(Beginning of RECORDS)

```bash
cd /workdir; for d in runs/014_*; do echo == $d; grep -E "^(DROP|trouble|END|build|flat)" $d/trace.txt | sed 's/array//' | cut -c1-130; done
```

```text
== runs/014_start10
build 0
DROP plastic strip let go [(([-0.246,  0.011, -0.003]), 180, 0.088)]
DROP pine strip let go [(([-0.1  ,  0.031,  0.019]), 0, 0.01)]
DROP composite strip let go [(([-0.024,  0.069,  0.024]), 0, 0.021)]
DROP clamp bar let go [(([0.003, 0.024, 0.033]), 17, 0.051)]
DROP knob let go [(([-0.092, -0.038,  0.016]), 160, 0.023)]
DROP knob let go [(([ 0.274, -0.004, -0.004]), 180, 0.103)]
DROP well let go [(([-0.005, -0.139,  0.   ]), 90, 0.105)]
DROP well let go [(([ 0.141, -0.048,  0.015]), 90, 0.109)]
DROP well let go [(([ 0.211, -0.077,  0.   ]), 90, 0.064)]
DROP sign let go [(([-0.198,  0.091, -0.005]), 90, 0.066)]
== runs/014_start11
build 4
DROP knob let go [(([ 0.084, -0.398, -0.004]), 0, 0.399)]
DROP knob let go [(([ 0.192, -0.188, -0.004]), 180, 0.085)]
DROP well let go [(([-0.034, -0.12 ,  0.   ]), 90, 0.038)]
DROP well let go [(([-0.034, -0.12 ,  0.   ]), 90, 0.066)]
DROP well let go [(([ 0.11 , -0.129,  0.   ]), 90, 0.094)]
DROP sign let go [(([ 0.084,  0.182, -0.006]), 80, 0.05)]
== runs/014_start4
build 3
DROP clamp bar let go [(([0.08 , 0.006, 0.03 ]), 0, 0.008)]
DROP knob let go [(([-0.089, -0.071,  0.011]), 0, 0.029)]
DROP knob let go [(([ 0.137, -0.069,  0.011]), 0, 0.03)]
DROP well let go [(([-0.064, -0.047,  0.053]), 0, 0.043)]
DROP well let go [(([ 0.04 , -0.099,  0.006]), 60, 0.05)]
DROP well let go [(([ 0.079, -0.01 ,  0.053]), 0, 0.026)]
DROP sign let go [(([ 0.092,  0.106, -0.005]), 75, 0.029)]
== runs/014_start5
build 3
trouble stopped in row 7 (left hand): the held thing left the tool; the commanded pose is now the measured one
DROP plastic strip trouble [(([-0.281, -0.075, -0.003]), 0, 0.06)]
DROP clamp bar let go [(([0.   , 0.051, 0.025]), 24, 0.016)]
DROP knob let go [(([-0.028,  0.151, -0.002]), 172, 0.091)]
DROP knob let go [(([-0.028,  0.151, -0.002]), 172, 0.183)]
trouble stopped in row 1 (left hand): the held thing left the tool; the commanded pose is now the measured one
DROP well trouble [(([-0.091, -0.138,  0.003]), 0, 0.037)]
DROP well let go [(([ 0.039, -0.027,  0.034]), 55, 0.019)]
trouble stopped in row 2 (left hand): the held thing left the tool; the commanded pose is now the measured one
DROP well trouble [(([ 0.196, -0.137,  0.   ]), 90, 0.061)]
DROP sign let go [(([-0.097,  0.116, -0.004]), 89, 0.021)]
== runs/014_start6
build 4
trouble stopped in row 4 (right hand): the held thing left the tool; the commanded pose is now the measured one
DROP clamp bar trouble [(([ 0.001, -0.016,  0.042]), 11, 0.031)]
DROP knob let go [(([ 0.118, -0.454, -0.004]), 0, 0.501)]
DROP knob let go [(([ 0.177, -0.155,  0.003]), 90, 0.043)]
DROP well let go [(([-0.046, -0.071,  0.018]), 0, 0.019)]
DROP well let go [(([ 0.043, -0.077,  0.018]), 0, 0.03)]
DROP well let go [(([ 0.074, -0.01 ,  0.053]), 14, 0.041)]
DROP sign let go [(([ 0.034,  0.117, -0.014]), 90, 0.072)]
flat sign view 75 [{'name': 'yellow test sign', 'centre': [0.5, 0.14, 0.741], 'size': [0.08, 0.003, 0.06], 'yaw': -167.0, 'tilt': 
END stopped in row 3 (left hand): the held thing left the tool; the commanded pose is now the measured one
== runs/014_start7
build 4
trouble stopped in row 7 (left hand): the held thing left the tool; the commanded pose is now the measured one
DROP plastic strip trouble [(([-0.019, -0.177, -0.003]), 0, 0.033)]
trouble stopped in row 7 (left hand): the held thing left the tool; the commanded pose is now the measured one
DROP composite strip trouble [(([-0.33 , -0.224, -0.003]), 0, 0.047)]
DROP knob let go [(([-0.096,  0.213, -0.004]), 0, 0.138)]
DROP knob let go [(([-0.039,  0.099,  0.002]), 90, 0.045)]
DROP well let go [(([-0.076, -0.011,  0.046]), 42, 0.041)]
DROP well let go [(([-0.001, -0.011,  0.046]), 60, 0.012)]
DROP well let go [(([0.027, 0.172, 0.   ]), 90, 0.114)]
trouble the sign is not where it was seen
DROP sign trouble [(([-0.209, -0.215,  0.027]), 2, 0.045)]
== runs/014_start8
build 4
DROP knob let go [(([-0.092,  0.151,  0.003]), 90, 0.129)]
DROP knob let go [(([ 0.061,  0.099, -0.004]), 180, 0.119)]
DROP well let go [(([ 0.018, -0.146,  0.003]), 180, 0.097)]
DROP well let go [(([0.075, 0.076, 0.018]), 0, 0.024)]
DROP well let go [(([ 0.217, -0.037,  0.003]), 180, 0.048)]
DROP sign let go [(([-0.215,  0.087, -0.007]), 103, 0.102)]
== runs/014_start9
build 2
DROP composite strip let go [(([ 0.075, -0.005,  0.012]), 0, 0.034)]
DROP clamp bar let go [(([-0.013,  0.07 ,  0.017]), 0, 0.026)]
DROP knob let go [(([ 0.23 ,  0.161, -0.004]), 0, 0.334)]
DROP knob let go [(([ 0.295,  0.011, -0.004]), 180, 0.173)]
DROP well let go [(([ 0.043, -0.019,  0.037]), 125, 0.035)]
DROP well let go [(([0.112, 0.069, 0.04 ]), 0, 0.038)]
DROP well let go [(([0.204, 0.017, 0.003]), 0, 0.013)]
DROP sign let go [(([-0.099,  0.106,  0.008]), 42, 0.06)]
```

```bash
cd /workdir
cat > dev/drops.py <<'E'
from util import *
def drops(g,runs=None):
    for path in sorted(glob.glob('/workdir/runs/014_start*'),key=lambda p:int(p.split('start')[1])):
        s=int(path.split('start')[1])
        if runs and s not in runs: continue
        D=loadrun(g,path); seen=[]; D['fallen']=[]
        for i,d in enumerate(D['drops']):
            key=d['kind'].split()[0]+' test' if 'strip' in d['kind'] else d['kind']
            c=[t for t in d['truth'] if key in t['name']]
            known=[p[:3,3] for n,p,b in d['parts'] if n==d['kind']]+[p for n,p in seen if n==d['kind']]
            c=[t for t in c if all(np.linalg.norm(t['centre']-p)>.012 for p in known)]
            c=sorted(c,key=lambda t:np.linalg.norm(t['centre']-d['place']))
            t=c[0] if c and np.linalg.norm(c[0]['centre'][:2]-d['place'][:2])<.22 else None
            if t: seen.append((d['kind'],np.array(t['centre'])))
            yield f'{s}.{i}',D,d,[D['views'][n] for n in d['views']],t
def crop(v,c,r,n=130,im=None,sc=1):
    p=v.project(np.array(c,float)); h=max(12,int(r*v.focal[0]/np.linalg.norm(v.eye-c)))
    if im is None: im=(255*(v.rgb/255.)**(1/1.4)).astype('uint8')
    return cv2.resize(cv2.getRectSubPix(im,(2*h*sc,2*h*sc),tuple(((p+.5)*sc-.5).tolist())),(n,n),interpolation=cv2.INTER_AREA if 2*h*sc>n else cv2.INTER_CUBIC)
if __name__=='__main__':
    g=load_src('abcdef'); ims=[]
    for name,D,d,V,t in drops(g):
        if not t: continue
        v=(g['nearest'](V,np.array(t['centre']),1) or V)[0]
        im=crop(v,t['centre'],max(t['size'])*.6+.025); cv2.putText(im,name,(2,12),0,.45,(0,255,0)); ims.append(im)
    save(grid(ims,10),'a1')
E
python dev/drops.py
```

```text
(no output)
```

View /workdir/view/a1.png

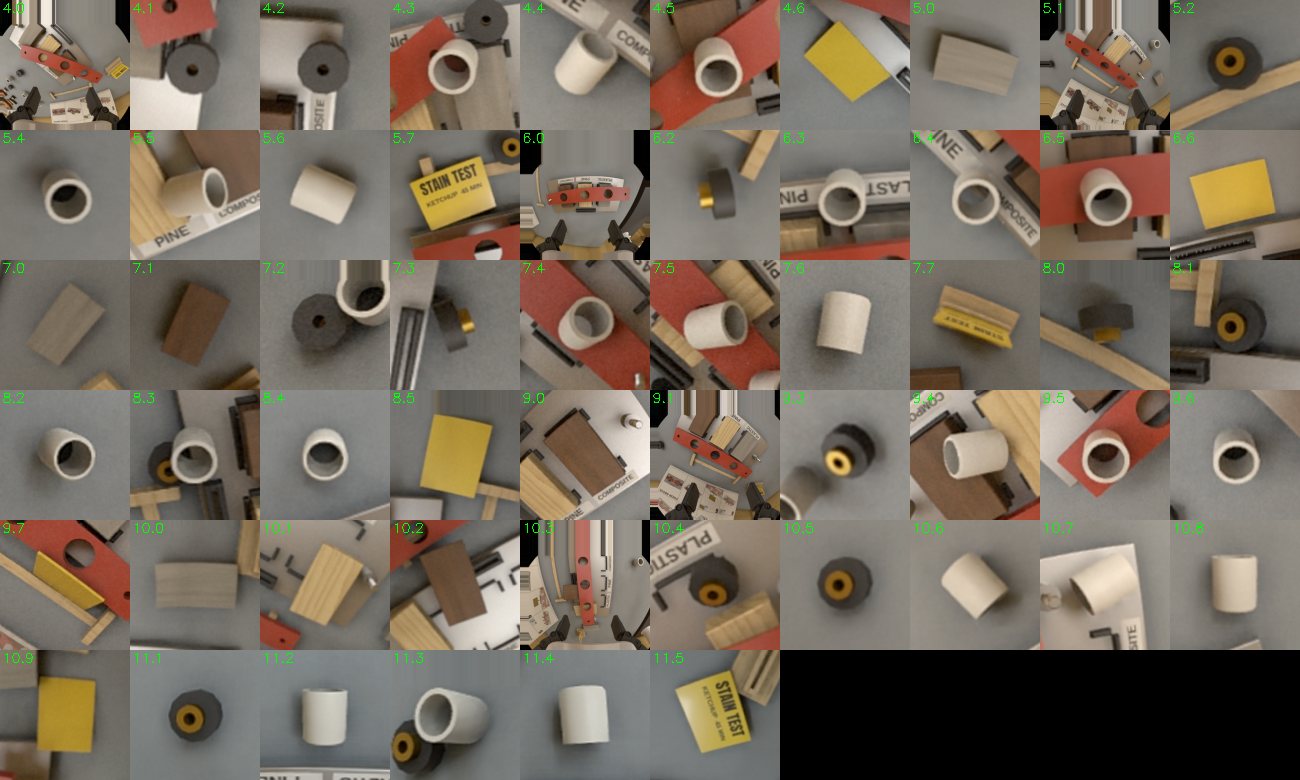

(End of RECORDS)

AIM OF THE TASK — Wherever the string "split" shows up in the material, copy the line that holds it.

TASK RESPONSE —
    for path in sorted(glob.glob('/workdir/runs/014_start*'),key=lambda p:int(p.split('start')[1])):
        s=int(path.split('start')[1])
            key=d['kind'].split()[0]+' test' if 'strip' in d['kind'] else d['kind']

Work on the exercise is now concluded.